O quadro político-militar na Venezuela se complica com a ingerência externa no país. Além da presença de cubanos – alguns analistas militares e diplomatas ocidentais calculam entre 30 a 40 mil – entre médicos e assessores militares e de inteligência, há tropas russas e chinesas na Venezuela. O contingente russo, muito menor, dá instrução na operação e manutenção dos modernos aviões, helicópteros da Força Aérea, além dos mísseis terra/ar S300, já adquiridos antes da atual crise e que estavam praticamente inoperantes.
Há informações do desconforto de alguns oficiais – como capitães, majores, tenentes-coronéis, coronéis, e um ou outro general que comanda tropa – da ingerência de “assessores” militares cubanos e russos nos quarteis. Esse grupo, em tese menos ideologizado, se sente tutelado e vigiado no dia a dia dos quarteis.
O outro lado dessa ingerência é a participação dos Estados Unidos e seus aliados na América do Sul. Os americanos não querem mais saber de intervenção em outros países. Depois dos atoleiros do Afeganistão e do Iraque e na participação na guerra civil na Síria, que consumiram vidas e trilhões de dólares, eles agora só intervêm de forma indireta, com sanções ou por meio de terceiros. Nos bastidores da diplomacia, ficam pressionando a Colômbia e o Brasil a entrarem diretamente na briga da Venezuela.

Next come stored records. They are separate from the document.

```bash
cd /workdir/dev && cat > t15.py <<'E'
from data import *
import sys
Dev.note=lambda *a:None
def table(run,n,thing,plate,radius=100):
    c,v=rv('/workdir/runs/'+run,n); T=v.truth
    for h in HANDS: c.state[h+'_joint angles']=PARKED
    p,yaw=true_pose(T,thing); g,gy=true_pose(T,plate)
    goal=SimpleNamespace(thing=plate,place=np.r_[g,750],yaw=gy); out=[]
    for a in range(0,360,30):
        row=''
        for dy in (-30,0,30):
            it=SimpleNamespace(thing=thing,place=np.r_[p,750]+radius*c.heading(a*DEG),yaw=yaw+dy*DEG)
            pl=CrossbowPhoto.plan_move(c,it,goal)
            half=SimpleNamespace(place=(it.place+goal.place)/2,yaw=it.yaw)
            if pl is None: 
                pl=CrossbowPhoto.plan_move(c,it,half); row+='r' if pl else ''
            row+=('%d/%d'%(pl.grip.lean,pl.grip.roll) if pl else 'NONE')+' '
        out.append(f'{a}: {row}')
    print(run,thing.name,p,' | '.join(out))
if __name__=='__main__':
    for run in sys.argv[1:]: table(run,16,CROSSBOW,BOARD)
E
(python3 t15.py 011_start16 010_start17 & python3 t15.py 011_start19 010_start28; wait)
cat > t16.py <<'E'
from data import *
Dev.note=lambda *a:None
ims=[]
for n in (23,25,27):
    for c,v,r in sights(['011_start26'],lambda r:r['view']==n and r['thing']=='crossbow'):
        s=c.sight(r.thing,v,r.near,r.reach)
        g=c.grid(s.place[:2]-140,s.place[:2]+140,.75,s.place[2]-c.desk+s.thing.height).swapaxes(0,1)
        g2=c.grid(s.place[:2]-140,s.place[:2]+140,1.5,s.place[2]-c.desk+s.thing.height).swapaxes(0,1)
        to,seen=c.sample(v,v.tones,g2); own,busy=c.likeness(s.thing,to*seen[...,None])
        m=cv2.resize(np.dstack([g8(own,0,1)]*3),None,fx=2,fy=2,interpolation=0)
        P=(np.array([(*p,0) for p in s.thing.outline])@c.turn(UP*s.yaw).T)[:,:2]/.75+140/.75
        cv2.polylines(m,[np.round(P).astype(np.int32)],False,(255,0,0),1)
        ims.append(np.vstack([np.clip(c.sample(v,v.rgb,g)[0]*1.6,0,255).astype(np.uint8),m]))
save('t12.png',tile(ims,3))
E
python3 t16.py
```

Essa posição tem fortes adeptos no chamado núcleo ideológico do governo brasileiro, liderados pelo astrólogo da Virgínia, o chanceler Ernesto Araújo – que causa espécie aos seus colegas do Itamaraty – e os filhos do presidente da República, como o deputado Eduardo Bolsonaro, que se deslocou para Roraima na terça-feira, e disse que estava “na torcida” para que o levante da oposição Venezuela desse certo. Já os generais do Palácio do Planalto fazem de tudo para remover essa ideia no governo. Inclusive do próprio presidente, segundo analistas políticos em Brasília.
Para a oposição venezuelana, o quadro é sombrio, não só na clandestinidade, como está agora Juan Guiadó, ou na embaixada da Espanha, no caso de Leopoldo Lopez. Também há dúvida sobre o comportamento de Maduro, agora sob a tutela insofismável dos militares e de seus assessores estrangeiros. Promoverá uma repressão em massa contra a oposição, inclusive com a prisão de Juan Guaidó, ou vai esperar mais um pouco para não agravar sua frágil posição.
* Luís Eduardo Akerman é jornalista e analista de política exterior. Ex-editor de Internacional do Jornal de Brasília.